Editorial: Unmasking faces of Cameroonians in Glencore corruption scandal!.

Two Cameroonian suspects have been named, some two years after officials of Glencore confessed in the United Kingdom and United States courts that between 2007 and 2018, they were bribed with approximately seven billion FCFA, to slash the price of oil sold by the National Hydrocarbons Corporation, SNH, and the National Refining Company Limited, SONARA.



For Cameroon, where corruption has been pervasive, it was business as usual, not until anti-corruption advocate, Barrister Akere Muna, stepped on the gas, campaigning for an investigation to unmask the Cameroonians implicated in the rip-off.

It was a hard nut to crack. When the whistle was blown, Claude Simo Njonou, former General Manager of SONARA, did not comment as the illicit transactions were sealed before his appointment in 2019.

His predecessor, Charles Metouck, incarcerated at the Kondengui Maximum Security Prison, said he “never signed any contract with Glencore,” when he was in office from 2007 and 2010.

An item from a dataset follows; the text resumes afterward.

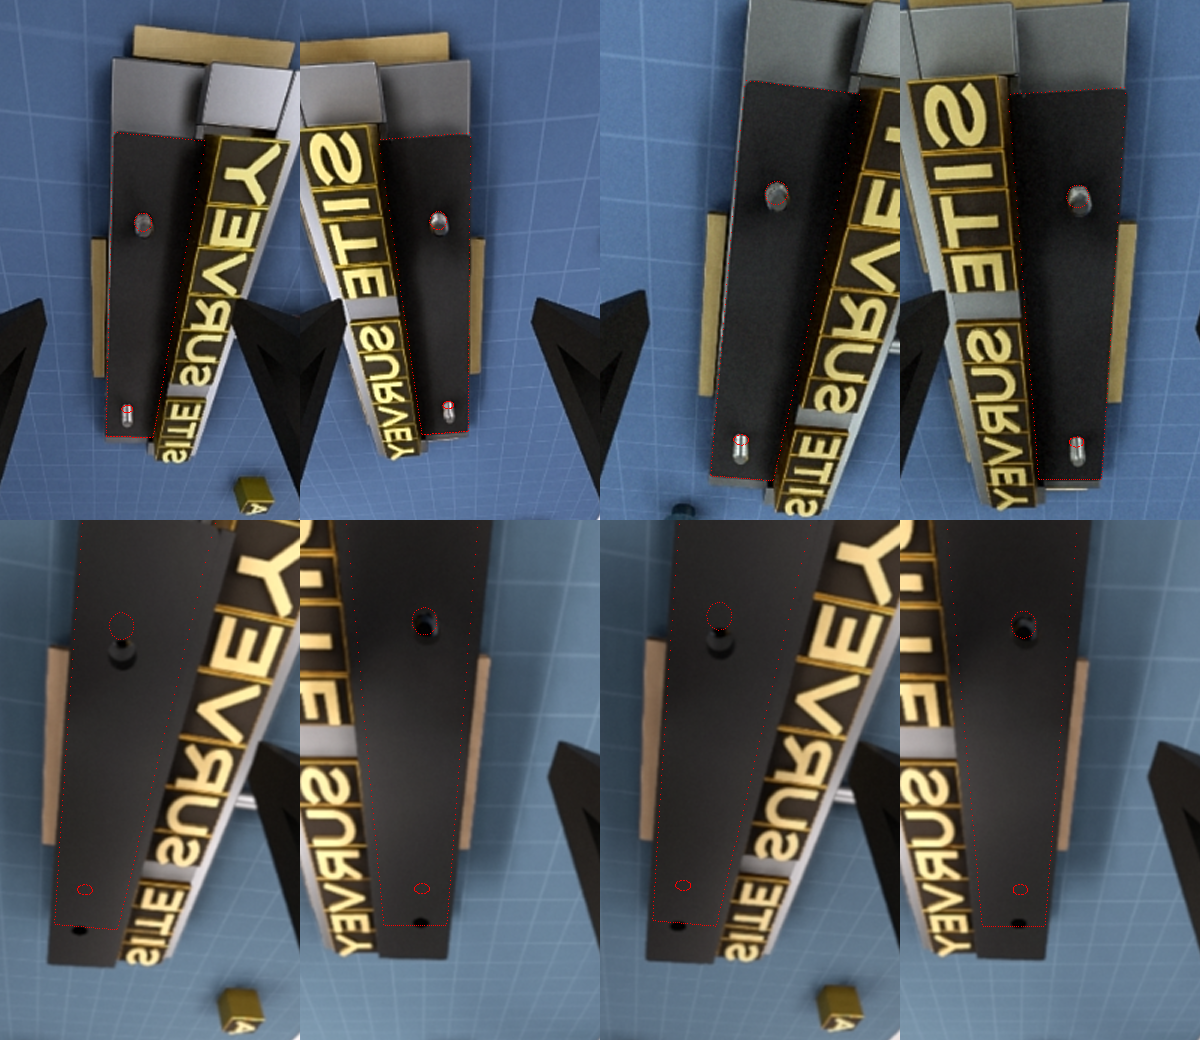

Metouck, appointed in 2007, was dismissed and arrested in 2013 before being sentenced to 15 years imprisonment for embezzling 514 million FCFA.

Even though he is jailed for destruction of documents and embezzlement of public funds, he added that he "never was found wanting...for acts of corruption".

Nonetheless, the Executive General Manager of SNH, Adolphe Moudiki, in a press release dated May 30, 2022, also defended his company, saying it was "neither remotely nor closely associated with such practices, strictly prohibited by its internal regulations".

Moudiki said he was only informed about Glencore's confessions "through the press," and urged the American and English authorities to obtain "the elements which would make it possible to establish the veracity of these allegations".

According to media reports, in July last year, the Executive General Manager of SNH, Adolphe Moudiki, wrote to President Paul Biya that an investigation should be opened to unveil the suspects and let them face the law at the Special Criminal Court, SCC.

Noted for his fight against illicit enrichment, the Head of State quickly gave his endorsement.

On November 6, 2023, Moudiki filed a complaint with the Special Criminal Court, to “identify the Cameroonian accomplices in these acts of corruption”. 

He added that SNH is “confident that the outcome of the proceedings in London will enable the SCC to speed up its investigations”.

But the investigation at the national level remains a secret. The only positive action has been by the Ministry of Finance, which ordered a tax reassessment of the Douala-based subsidiary of Glencore commensurate with the damage suffered by Cameroon’s public finances.

As Akere Muna continued to pressurise the relevant national authorities to expose the suspects, reports emerged that on September 10, at the Westminster Magistrates’ Court in London, where the case was called for a preliminary hearing, the names of those suspected would be divulged.

Yaounde waited in vain for British defendants who were former senior executives of the Anglo-Swiss oil company, to reveal the names of the Cameroonians to whom they are alleged to have paid bribes.

A statement issued by the SNH after the hearing noted that: The hearing began at the Westminster Magistrates’ Court that declared itself incompetent with respect to the seriousness of the charges. The case has been referred to Southwark Crown Court and bail granted to the six defendants, pending the next hearing on October 8, 2024”.

Cameroonians remain hopeful that the upcoming hearing will finally reveal the identities of the implicated Cameroonian officials.

“It is worth mentioning that SNH wrote to Glencore on May 30, 2022, immediately this affair broke out, and again on June 5, 2023, following Glencore’s conviction on November 3, 2022, for the names of SNH officials allegedly involved in this affair. But Glencore refused to provide the names, citing an “anonymity clause” concluded with the Serious Fraud Office, a government agency attached to the Attorney General that was conducting the investigations,” the SNH release added.   

But two Cameroonian names from the SNH have so far been flooding in the news radar. One is retired and another left the company and is the boss of a fuel marketing company.

The Guardian Post is holding their names which have been in some conventional and social media, just because all attempts to get to them for comment failed. But can there be smoke without fire?

Glencore aid it bribed both top shots of SONARA and SNH, but so far, only the former is at the nexus of the scandal. 

As it concerns SONARA, Charles Metouck and Ibrahim Talba Malla, the two successive heads of the refinery between 2007 and 2014, when the incidences of corruption are alleged to have taken place, have not been mentioned. 

Talba Malla, a power broker of the Grand North and Organising Secretary of the ruling CPDM, who held the post from 2013 to 2019, is the current Minister Delegate at the Presidency in charge of Public Contracts. He has not made any comment so far. 

The Guardian Post is aware that investigators often carry out their assignment with discreet, but for over two years since the bribe givers confessed, the Cameroonian judiciary system should have at least interrogated the Cameroon suspects and disclose their identities so as to protect the reputation of innocent officials to whom accusing fingers are being pointed in gossip mills.